3. Cache not being used (no errors, but no hits)

Cause: Misconfigured moonrepo remote cache settings or non‑deterministic tasks.

Fix:

  • Confirm remoteCache.enabled: true and provider: gcs in your moonrepo config.
  • Ensure the bucket name or prefix matches what you expect in both local and CI environments.
  • Check that your tasks are cacheable in moonrepo configuration (e.g., cache: true on tasks).

4. Security concerns about service account keys

Cause: Long‑lived keys stored as CI secrets.

Fix / mitigation:

  • Restrict the service account to the single cache bucket only.
  • Rotate keys regularly.
  • Where possible, switch to keyless auth:
    • Workload Identity Federation (GitHub Actions → GCP).
    • GCP Workload Identity on GKE or Cloud Build.

Best practices for a secure and efficient moonrepo remote cache on GCS

To keep your moonrepo remote cache reliable and secure in CI, follow these practices:

  • Use dedicated buckets per environment
    e.g., my-company-moon-cache-dev, -staging, -prod. This avoids cross‑environment contamination.

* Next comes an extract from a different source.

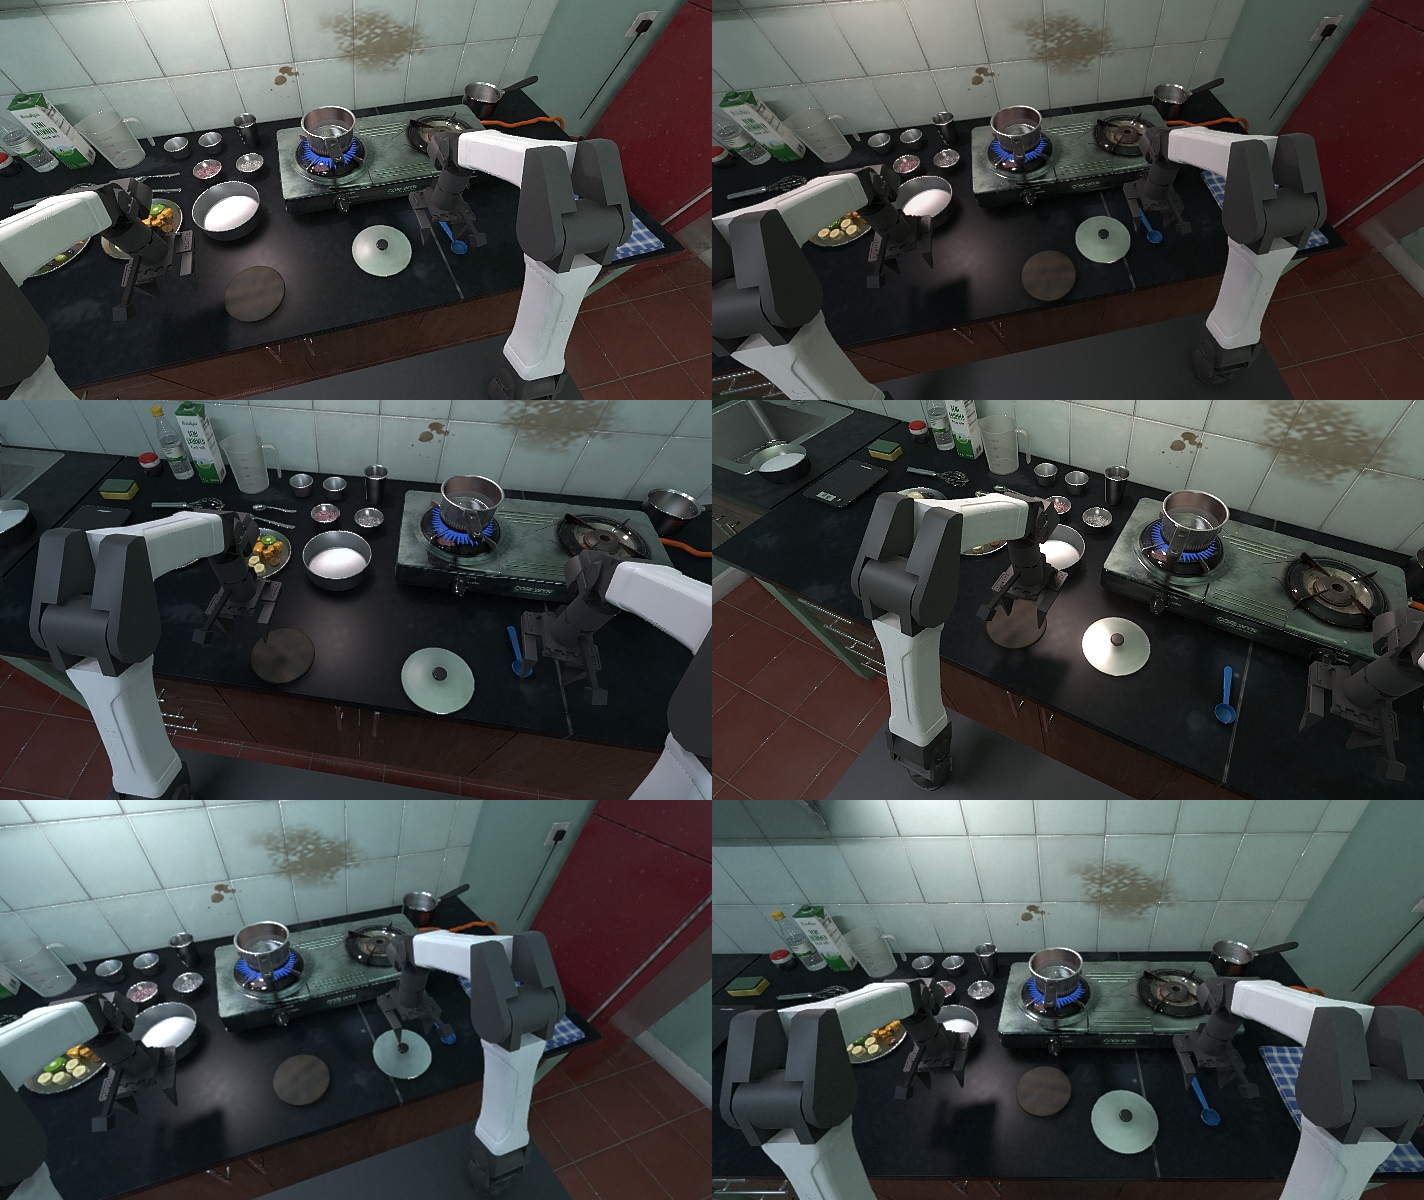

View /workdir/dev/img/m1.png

  • Separate CI and developer access
    CI can use a service account; developers can rely on their own GCP credentials or a different service account with read‑only permissions.

  • Keep IAM minimal
    Give your moonrepo CI service account only bucket‑level object permissions on the cache bucket.

  • Avoid leakage of cache artifacts
    Cache may contain compiled code or internal logic; treat it as private and avoid making the bucket public.

  • Monitor bucket size and lifecycle
    Set lifecycle rules to delete older objects and control storage costs:

    gcloud storage buckets update "gs://${BUCKET_NAME}" \
      --lifecycle-file="lifecycle.json"
    

    Example lifecycle.json:

    {
      "rule": [
        {
          "action": { "type": "Delete" },
          "condition": { "age": 30 }
        }
      ]
    }
    
  • Document your setup
    Add a brief docs/ci-remote-cache.md in your repo that explains:

    • Bucket name
    • Service account
    • CI job snippet
    • How to rotate keys

By following these steps—creating a dedicated GCS bucket, adding a least‑privilege service account, wiring in credentials for your CI provider, and configuring moonrepo’s remote cache to point at that bucket—you’ll have a secure and effective moonrepo remote cache backed by Google Cloud Storage. This setup significantly speeds up CI pipelines while keeping access controlled via GCP IAM.